En Guatemala se quintuplicaron en 2018 los asesinatos de personas por defender su territorio y el medio ambiente, según un informe de Global Witness.

En ese país los asesinatos fueron de tres en 2017 a 16 en 2018 lo que, considerando los asesinatos per cápita, lo convierte en el país más peligroso en 2018.

En total en el mundo, 164 personas defensoras de la tierra y el medio ambiente fueron asesinadas. Otros fueron atacados o encarcelados.

El texto titulado: «¿Enemigos del Estado?», ofrece detalles acerca de cómo los gobiernos y las empresas silencian a las personas que defienden sus espacios y la naturaleza que les rodea.

Explica que más de tres personas fueron asesinadas cada semana durante 2018, e innumerables más fueron criminalizadas por proteger su espacio físico y la naturaleza circundante.

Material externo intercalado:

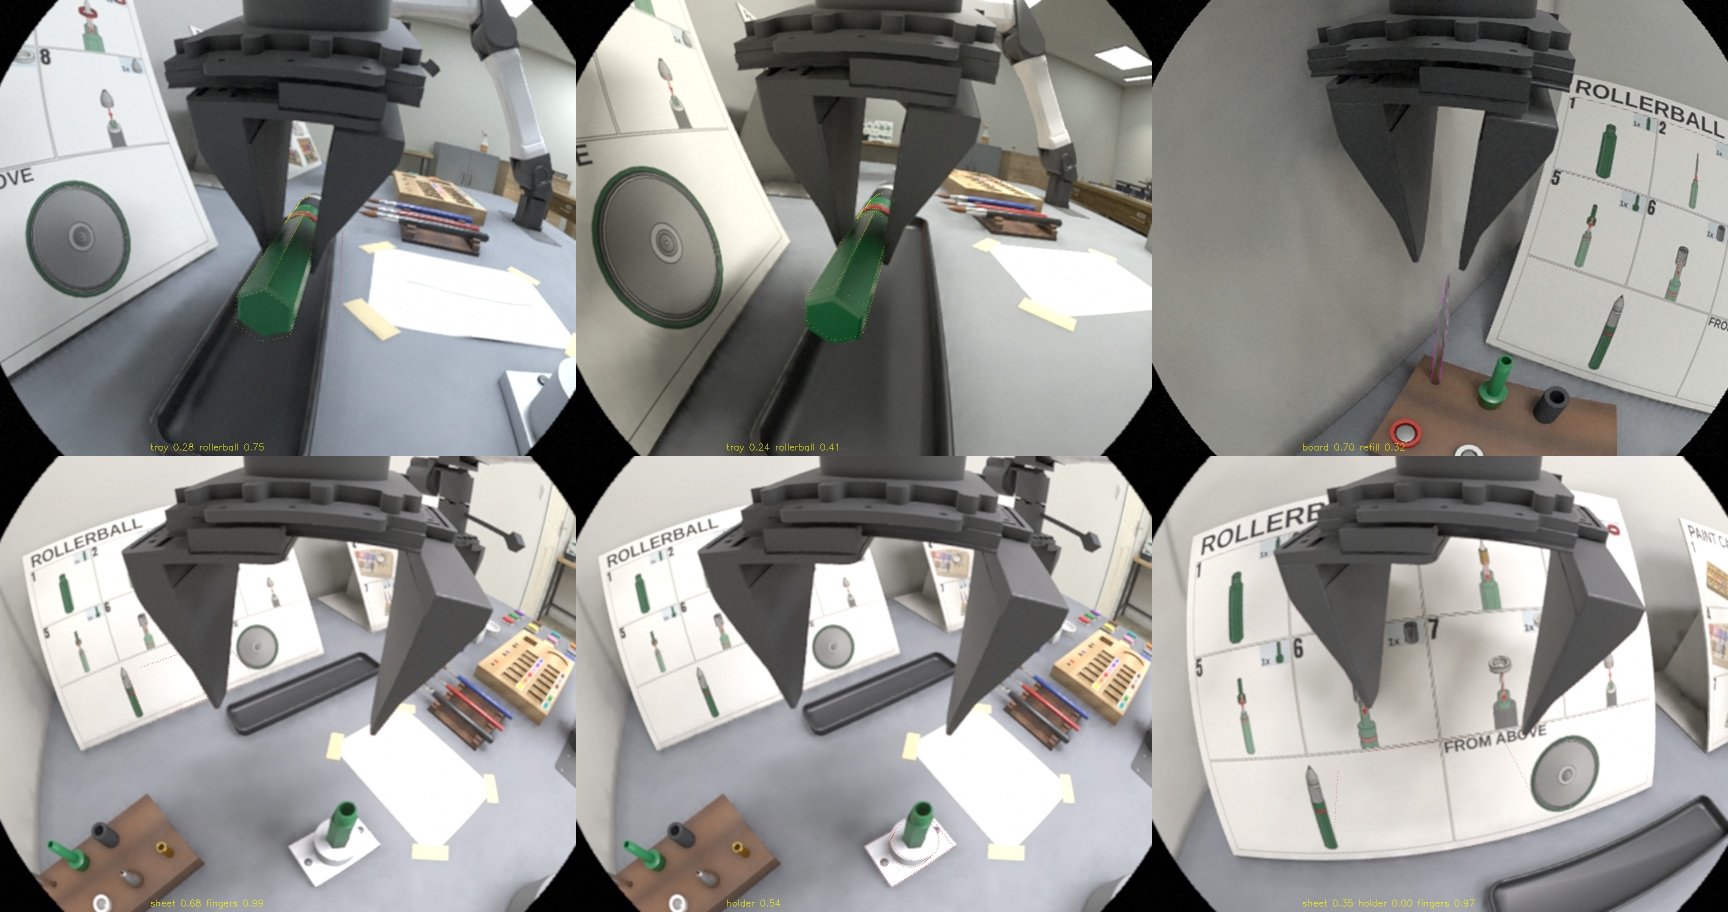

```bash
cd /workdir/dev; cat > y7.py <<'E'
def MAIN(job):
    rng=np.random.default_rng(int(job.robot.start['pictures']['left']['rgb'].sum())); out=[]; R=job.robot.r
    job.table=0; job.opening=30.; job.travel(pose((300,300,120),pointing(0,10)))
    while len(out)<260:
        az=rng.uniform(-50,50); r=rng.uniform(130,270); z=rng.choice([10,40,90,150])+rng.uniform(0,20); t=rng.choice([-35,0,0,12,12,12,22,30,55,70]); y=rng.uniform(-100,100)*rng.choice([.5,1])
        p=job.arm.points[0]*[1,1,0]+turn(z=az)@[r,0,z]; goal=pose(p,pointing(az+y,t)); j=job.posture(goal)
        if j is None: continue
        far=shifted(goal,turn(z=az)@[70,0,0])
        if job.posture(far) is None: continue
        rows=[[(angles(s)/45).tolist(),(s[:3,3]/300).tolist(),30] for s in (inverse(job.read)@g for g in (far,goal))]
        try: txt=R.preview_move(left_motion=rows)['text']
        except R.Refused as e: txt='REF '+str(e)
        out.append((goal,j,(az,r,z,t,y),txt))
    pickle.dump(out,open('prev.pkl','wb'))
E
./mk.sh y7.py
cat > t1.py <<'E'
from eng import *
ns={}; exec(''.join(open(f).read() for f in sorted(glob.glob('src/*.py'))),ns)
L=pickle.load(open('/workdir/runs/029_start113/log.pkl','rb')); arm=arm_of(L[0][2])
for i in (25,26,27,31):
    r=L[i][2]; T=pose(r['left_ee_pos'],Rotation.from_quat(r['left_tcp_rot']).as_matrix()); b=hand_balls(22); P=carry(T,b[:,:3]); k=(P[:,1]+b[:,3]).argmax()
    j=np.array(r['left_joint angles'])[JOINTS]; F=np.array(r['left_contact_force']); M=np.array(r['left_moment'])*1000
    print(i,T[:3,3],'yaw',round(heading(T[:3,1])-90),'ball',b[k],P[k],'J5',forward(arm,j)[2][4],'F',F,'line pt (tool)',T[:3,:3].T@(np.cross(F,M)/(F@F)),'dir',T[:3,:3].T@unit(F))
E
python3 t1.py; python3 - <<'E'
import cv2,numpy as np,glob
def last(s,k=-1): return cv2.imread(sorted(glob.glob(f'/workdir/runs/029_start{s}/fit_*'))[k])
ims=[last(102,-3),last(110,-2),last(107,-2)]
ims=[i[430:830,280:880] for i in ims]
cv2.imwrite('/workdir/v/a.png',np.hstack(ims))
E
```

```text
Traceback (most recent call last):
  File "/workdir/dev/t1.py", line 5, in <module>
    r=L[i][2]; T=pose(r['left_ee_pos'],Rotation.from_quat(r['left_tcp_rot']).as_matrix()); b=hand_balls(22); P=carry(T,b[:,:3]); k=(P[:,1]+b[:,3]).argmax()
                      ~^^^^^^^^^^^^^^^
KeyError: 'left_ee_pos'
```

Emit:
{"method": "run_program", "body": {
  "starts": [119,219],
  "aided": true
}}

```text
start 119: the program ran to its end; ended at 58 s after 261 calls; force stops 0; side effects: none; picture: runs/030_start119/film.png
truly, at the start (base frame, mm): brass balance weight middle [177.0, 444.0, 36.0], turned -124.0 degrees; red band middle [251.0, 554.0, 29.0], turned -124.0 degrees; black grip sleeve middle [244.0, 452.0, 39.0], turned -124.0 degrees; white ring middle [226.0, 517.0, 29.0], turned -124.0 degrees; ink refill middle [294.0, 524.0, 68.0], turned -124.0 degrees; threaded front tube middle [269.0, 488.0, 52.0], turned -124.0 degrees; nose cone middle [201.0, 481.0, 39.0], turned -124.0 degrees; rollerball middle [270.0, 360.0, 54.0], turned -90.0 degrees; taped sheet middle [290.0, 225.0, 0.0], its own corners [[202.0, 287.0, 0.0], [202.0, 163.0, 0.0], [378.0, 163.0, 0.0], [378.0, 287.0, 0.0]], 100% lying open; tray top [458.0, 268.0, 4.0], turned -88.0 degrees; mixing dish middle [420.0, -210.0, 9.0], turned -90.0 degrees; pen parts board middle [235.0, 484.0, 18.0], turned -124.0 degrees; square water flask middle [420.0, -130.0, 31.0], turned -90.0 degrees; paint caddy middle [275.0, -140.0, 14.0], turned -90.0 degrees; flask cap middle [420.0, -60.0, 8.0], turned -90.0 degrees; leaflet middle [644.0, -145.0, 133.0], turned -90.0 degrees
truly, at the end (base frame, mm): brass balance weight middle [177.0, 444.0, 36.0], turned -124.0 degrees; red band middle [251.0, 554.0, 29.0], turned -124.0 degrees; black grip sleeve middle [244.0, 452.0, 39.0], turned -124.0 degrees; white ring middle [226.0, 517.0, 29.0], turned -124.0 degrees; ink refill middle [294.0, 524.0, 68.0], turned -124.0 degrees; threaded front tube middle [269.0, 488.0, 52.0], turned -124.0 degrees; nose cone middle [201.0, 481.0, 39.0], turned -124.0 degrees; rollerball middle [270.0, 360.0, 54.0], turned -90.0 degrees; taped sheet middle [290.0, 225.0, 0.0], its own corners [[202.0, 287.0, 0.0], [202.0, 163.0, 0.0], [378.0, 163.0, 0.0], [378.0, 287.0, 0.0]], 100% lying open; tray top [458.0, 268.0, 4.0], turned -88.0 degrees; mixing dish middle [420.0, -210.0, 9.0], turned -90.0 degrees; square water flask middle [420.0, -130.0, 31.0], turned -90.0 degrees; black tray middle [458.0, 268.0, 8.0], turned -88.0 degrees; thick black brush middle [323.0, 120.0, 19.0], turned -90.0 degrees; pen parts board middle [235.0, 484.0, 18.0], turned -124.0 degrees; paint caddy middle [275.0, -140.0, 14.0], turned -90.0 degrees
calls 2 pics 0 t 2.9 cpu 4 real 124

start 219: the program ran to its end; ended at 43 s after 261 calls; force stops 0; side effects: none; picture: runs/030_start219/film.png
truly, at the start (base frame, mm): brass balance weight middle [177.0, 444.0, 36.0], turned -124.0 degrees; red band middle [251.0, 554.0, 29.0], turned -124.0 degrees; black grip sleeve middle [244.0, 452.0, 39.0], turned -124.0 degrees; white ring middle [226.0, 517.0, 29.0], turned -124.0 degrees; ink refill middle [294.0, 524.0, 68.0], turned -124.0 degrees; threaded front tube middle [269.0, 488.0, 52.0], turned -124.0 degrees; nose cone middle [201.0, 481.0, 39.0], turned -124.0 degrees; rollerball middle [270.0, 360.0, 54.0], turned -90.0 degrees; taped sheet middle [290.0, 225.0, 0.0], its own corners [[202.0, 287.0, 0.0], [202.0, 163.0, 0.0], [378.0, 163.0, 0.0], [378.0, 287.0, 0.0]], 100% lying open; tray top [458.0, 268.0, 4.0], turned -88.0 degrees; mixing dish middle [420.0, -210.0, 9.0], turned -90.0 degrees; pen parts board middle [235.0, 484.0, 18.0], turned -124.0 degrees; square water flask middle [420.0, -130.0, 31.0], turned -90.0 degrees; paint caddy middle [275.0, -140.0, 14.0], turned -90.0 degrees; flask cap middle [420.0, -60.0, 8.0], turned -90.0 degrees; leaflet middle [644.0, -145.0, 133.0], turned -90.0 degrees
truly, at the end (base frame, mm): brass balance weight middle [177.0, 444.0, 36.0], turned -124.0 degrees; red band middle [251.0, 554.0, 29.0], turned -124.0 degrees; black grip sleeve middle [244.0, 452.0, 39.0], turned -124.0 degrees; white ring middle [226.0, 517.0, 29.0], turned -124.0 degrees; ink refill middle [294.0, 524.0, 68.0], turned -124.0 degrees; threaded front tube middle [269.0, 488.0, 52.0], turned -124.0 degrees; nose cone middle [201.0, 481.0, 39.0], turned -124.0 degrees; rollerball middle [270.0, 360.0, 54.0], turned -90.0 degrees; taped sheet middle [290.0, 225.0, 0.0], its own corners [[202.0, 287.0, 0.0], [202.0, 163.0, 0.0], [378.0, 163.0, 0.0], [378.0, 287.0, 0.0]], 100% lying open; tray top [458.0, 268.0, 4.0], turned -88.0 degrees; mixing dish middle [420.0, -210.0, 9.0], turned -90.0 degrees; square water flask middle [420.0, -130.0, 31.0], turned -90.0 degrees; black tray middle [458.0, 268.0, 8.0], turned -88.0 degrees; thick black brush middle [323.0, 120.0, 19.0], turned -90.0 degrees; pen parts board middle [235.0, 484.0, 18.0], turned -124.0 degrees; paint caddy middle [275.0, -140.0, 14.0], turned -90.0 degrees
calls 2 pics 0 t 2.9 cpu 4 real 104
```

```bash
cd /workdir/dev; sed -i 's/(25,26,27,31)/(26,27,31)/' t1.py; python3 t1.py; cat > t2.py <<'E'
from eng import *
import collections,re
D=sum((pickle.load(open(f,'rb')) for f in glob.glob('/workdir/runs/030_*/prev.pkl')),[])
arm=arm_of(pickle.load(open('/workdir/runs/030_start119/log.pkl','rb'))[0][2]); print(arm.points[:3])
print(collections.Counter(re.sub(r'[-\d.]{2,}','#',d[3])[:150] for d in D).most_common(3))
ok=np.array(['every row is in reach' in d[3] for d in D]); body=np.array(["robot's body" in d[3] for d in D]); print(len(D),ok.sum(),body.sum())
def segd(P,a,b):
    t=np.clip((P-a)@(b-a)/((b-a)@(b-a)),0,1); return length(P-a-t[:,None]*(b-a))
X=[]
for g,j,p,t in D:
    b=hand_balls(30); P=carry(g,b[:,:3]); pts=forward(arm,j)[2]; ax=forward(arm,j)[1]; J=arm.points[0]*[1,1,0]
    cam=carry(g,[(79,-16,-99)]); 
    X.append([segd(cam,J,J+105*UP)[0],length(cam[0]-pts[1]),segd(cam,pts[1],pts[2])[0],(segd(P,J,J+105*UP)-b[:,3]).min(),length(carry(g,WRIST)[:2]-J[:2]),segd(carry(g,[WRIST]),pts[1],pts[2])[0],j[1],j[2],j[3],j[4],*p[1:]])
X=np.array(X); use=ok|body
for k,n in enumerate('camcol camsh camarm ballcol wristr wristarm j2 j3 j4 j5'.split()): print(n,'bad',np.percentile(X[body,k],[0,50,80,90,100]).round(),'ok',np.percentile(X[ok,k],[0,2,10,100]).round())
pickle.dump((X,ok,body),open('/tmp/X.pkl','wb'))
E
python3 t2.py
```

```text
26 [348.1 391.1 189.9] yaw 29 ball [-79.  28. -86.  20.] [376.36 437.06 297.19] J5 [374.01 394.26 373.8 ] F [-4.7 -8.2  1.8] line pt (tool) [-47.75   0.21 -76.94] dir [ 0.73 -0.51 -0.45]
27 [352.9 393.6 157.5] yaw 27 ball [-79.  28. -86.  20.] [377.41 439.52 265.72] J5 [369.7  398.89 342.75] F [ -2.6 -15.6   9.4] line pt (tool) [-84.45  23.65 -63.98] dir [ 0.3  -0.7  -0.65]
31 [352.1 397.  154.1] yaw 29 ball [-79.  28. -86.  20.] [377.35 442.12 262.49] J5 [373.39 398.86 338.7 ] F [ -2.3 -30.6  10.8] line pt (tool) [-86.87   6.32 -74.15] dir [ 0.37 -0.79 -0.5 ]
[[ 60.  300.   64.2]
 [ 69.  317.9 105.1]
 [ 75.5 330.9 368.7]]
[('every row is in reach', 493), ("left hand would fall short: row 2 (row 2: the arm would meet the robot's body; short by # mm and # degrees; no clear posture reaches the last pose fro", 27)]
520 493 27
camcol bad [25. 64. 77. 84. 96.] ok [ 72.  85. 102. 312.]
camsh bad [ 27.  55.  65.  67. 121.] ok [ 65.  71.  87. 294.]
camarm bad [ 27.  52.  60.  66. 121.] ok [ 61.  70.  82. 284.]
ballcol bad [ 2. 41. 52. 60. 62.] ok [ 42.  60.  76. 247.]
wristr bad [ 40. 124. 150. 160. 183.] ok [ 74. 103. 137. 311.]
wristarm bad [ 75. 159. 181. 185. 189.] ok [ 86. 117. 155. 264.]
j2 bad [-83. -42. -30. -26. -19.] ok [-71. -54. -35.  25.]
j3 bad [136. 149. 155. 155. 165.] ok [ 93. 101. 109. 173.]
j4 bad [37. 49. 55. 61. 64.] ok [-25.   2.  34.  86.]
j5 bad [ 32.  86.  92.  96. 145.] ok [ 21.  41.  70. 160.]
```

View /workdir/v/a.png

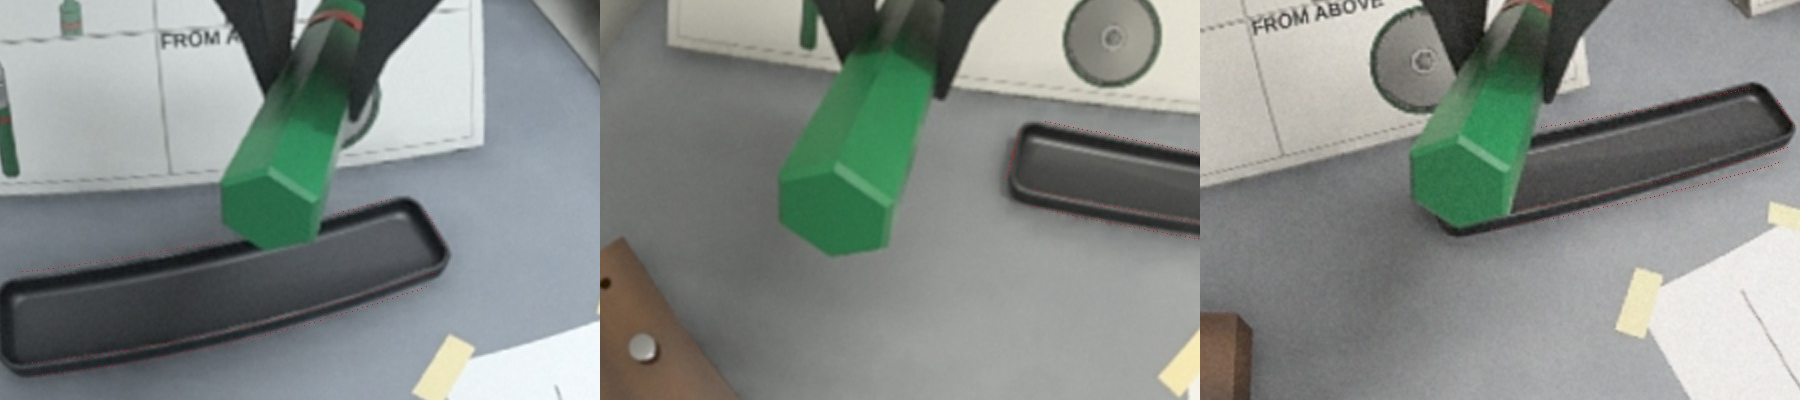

«Durante el 2018, en Guatemala se registró el aumento más fuerte de asesinatos, los cuales básicamente se quintuplicaron, convirtiéndolo en el país más letal en términos de asesinatos per cápita», expresó el informe de la organización fundada en 1993.

Más de la mitad de los asesinatos ocurridos en 2018 ocurrieron en América Latina. Desde que Global Witness comenzó a publicar datos sobre asesinatos en 2012, este ha sido el continente más afectado de manera constante.

En Colombia fueron asesinadas 24 personas, en Brasil 20 y 16 en Guatemala, según el reporte.

En la región también hubo 14 muertos en México, en Honduras 4, tres en Venezuela y dos asesinados en Chile.

Las bases del grupo emisor del informe indican que se basan en proteger «los derechos humanos y el medio ambiente al enfrentar sin miedo la corrupción y desafiando los sistemas que la permiten».

El texto indica que las muertes se produjeron mediante ataques motivados por sectores destructivos, como minería, industria maderera y agroindustria.

Además revela «cómo innumerables personas fueron amenazadas, detenidas o encarceladas por atreverse a enfrentar a gobiernos o empresas, que buscaban obtener ganancias a costa de sus tierras».

La mayoría de las víctimas, -indica el reporte-, han sido personas que han buscado cuidar sus hogares y formas de vida, y de paso, defender el planeta.

«Dicen que somos terroristas, delincuentes, asesinos y que tenemos grupos armados aquí; pero en realidad sólo nos están matando», dijo Joel Raymundo, integrante del movimiento “Resistencia Pacífica de la Microrregión de Ixquisis”, citado en el texto.

Cifras conservadoras

El propio informe admite que es probable que las cifras publicadas sean «menores a las reales», debido en parte, a que «muchos asesinatos no son documentados».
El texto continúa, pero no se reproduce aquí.